We walked to the cooking school and starting cooking about 10:30. I was amazed how Constance kept track of all the various phases of each course with no recipe – no schedule – nothing. We started making dessert first – so that it could bake and cook in time to eat. It was a very simple cake filled with strawberries and served with a fresh fruit compote. She has promised to send us the recipes – as well as different adaptations for each one. Perhaps this is something that I can share with you when I return doing Beth F’s Weekend Cooking meme.

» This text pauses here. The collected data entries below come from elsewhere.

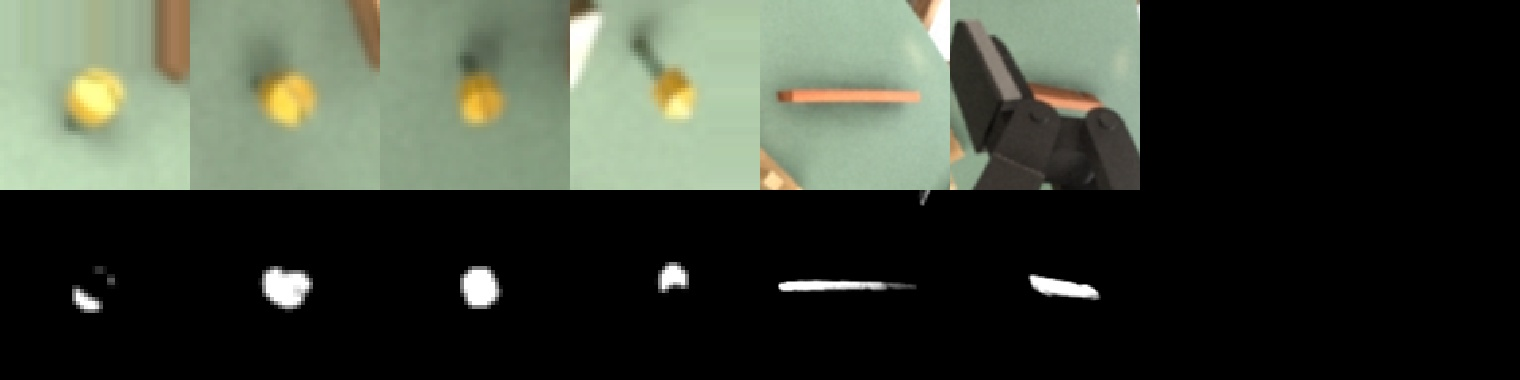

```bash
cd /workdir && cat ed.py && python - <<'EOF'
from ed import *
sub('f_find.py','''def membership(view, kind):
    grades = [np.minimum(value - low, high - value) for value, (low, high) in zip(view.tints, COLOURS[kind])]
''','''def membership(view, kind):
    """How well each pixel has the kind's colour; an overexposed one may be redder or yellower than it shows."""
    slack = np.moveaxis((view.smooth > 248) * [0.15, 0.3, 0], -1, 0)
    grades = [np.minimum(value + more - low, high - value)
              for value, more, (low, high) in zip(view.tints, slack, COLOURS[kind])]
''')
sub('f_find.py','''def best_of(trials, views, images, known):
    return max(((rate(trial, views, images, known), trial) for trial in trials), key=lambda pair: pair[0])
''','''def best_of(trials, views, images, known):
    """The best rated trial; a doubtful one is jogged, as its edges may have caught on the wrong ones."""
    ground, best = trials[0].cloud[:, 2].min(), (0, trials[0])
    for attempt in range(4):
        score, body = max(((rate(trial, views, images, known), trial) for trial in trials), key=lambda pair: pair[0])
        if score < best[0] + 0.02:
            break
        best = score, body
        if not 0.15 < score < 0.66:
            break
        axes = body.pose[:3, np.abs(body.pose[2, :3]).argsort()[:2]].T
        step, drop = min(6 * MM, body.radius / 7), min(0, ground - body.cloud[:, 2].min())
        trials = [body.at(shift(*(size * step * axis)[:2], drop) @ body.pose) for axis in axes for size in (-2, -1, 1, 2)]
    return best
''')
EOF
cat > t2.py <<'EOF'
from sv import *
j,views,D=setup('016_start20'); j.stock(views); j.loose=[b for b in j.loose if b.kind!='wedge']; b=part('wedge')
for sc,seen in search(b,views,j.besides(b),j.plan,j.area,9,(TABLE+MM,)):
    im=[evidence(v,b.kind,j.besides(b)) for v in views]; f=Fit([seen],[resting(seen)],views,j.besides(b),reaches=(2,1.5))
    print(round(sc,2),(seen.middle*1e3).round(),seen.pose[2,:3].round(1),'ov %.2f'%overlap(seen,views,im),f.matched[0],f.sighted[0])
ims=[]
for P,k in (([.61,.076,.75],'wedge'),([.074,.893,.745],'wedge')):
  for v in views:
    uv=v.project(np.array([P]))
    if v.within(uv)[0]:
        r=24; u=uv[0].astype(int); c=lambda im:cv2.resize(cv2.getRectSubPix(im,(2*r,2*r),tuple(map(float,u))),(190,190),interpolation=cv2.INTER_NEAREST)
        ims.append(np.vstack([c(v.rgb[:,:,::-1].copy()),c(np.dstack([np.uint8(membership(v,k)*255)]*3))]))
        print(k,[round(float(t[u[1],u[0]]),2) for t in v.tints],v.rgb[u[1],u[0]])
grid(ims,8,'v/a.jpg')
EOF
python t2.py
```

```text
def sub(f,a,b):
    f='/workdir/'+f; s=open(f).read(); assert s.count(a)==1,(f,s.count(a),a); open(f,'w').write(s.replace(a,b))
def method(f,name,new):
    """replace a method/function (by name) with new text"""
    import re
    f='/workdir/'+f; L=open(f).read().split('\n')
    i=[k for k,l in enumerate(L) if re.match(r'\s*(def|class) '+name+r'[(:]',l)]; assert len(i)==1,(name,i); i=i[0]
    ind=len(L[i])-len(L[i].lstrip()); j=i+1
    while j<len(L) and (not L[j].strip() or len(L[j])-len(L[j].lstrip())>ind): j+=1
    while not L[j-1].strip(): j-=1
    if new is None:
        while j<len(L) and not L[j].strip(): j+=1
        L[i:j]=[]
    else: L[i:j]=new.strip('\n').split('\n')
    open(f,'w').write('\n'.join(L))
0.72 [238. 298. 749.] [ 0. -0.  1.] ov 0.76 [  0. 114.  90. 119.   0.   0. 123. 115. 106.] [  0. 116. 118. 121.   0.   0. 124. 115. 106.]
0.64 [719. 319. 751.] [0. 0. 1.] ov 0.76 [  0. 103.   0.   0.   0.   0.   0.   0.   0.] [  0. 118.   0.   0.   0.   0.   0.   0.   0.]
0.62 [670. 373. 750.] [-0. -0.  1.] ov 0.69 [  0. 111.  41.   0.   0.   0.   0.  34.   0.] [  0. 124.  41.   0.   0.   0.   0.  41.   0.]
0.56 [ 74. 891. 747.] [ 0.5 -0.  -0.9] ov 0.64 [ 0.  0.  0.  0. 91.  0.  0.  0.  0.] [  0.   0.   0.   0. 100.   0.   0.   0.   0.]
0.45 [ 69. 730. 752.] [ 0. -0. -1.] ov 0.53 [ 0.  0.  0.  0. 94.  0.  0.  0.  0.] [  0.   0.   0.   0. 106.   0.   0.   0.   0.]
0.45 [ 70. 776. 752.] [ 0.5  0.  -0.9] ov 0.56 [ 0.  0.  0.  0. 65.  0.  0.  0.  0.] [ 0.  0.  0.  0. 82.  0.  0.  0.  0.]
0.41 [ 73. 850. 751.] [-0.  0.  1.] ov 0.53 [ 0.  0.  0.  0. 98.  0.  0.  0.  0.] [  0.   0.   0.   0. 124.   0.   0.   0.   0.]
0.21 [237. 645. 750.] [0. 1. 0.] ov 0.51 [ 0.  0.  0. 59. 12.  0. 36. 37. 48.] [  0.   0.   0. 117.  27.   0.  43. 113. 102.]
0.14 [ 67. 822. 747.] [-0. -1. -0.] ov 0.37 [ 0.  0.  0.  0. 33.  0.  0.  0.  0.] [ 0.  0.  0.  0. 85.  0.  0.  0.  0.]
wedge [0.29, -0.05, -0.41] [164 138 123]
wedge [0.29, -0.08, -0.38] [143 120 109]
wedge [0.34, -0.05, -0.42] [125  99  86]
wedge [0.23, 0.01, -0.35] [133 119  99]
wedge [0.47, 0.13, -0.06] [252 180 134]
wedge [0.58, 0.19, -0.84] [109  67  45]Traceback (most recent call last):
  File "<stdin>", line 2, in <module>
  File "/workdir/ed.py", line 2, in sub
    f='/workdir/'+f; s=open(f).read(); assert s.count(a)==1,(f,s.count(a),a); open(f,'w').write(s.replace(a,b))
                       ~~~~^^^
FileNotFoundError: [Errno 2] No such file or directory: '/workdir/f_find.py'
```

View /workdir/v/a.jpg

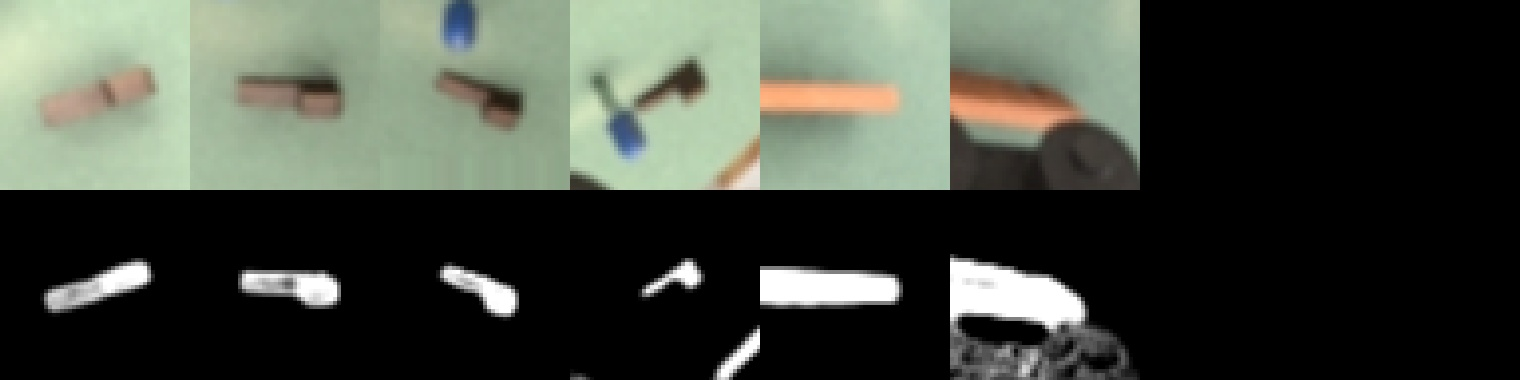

We then began the preparation for the salad – which consisted of julienned cucumber – tomatoes – freshly blanched peas – all combined with an oil and balsamic vinaigrette. The salad was just the first layer of our appetizer. On top of this pea salad we placed a slice of baguette that has been toasted with a drizzle of olive oil. On top of that was placed a pesto sauce and then one sauteed filet was placed on top of that. The plate was then decorated with mini conchs, radish slivers, and calamari. While I helped to chop a few vegetables, Constance did have each us plate our dish – and this is my “creation” We had our choice of rose or gewurztraminer to accompany this course.
The main entree consisted of a chicken filet that had been quickly seared in the pan, then topped with a black olive tapenade, and then baked in the oven. We also had a chanterelle and broccoli saute to accompany the meal, as well as small new potatoes boiled with garlic and then sauted in olive oil. Again, we helped to chop – but Constance did most of the cooking. All of plated our own main course. We were offered a red wine to accompany this portion of the meal.
The next course was the cheese course. Constance plated the cheese and then explained the order in which to eat them (mild to strong — so goat cheese to roquefort) as well as how to cut them (never cut off the tip first – for then the last person served would be left with nothing but the rind. Rather, cut a slice longways and each person gets only a small piece of rind). She had three different kinds of baguettes to pair with the cheese: a plain baguette, one mixed with figs, and another made with sunflower seeds — or “sunny” seeds as she called them). She had also purchased a small sample of fresh butter with a bit of salt that was like no butter I have ever tasted. I plan to purchase some tomorrow and have it with my abricot confiture each morning I am here.
Well, I obviously wrote more than just two paragraphs today – but as you can tell, it was nearly perfect in every way. I took photos with my compact camera for two reasons. First of all, I wanted to be rather discreet in the shops and I thought this would be best, and secondly, I didn’t want to be plagued by the return of the dust. This afternoon – after I allowed my food to digest a bit – I went for another walk along Sacre Coeur and I took my DSLR with me. I took about 50 pictures and not a single one had a spec of dust. Perhaps the problem has rectified itself.